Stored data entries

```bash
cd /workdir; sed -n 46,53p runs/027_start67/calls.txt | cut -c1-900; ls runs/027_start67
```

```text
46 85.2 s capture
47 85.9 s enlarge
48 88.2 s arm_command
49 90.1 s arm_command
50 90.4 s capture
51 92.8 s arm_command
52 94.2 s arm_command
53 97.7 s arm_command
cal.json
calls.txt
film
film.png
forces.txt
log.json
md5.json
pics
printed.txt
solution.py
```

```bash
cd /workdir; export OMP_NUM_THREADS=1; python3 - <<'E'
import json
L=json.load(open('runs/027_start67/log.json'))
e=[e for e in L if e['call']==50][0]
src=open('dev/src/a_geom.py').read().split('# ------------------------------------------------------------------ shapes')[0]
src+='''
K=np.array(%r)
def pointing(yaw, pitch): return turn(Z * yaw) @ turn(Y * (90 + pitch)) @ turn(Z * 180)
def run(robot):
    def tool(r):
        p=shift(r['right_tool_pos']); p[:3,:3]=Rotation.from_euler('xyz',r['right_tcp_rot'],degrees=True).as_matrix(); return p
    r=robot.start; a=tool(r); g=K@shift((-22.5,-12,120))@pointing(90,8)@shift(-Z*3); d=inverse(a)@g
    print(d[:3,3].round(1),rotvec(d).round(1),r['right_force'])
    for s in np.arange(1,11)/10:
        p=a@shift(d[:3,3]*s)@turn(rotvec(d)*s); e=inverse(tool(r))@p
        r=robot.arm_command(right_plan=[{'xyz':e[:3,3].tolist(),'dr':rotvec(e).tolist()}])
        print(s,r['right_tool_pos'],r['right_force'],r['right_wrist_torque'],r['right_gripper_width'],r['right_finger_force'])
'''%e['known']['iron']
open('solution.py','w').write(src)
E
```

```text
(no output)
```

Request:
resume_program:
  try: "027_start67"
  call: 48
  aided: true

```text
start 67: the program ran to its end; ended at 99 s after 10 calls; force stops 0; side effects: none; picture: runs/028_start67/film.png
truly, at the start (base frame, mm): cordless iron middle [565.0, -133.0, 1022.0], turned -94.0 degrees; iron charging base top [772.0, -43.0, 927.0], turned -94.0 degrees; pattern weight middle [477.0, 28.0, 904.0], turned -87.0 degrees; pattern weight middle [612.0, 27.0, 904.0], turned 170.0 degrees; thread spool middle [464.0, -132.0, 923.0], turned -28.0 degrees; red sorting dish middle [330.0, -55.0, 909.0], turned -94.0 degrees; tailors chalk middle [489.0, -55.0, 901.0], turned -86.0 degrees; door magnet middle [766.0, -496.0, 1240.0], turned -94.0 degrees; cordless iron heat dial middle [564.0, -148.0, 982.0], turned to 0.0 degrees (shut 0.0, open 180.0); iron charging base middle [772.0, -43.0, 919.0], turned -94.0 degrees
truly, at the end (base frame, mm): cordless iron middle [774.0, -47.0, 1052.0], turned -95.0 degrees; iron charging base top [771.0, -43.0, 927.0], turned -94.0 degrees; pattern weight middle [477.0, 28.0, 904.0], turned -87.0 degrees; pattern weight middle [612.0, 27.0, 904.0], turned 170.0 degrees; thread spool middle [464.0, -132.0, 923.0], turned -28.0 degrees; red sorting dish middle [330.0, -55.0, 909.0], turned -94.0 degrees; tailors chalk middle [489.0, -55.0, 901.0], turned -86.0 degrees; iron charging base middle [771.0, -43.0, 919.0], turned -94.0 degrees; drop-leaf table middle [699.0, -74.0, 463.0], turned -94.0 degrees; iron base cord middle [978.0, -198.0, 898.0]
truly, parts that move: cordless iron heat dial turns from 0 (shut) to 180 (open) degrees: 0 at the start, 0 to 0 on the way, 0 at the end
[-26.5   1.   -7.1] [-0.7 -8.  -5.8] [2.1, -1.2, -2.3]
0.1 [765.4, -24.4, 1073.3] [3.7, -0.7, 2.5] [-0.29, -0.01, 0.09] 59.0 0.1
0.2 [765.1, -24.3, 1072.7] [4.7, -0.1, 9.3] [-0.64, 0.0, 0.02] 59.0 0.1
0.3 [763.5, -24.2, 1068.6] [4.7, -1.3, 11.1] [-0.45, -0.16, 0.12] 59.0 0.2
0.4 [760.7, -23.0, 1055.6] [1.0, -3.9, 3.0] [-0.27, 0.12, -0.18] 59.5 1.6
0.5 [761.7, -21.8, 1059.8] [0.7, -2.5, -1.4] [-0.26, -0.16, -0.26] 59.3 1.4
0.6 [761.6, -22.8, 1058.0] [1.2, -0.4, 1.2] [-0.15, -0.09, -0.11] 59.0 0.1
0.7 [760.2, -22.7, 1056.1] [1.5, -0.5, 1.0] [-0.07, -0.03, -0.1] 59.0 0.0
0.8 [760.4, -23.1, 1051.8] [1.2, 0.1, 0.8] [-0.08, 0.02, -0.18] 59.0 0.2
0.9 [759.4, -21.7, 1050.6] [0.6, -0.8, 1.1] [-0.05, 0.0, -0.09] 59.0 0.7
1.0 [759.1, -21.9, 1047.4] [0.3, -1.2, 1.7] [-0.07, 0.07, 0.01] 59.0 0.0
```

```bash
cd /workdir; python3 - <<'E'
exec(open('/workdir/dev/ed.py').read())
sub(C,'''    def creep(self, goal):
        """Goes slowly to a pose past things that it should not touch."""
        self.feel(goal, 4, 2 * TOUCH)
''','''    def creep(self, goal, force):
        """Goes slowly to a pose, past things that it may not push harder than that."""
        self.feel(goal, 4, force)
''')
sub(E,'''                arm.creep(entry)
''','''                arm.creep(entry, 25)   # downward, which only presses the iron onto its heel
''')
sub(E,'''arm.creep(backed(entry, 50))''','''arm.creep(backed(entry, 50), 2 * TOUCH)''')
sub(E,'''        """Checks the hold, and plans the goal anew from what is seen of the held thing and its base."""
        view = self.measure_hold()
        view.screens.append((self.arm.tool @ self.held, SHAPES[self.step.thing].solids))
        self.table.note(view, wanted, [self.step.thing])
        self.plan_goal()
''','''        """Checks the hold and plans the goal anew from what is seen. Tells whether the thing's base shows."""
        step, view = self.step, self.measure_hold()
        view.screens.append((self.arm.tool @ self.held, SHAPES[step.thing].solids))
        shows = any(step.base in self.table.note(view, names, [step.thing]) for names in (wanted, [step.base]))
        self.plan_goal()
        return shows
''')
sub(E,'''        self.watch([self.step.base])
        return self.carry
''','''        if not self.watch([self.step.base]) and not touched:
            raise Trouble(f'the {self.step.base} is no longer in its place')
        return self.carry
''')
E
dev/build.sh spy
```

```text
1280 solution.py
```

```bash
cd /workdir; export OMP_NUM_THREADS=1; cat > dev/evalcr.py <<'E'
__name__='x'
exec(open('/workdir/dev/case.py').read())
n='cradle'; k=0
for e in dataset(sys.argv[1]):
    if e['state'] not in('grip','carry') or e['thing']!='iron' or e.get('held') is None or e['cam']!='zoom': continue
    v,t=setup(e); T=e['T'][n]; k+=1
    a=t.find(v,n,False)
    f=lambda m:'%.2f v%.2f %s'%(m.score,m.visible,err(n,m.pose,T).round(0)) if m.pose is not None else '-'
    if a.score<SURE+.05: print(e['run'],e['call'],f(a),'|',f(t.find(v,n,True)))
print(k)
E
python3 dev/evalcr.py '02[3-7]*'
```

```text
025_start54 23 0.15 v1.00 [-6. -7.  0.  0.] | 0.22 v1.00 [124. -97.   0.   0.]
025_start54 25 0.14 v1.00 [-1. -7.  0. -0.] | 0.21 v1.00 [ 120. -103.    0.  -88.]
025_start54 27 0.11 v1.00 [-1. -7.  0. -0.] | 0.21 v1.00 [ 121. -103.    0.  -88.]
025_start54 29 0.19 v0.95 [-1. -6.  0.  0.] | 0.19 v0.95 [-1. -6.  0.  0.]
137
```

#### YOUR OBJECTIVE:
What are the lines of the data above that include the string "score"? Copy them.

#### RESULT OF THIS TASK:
    f=lambda m:'%.2f v%.2f %s'%(m.score,m.visible,err(n,m.pose,T).round(0)) if m.pose is not None else '-'
    if a.score<SURE+.05: print(e['run'],e['call'],f(a),'|',f(t.find(v,n,True)))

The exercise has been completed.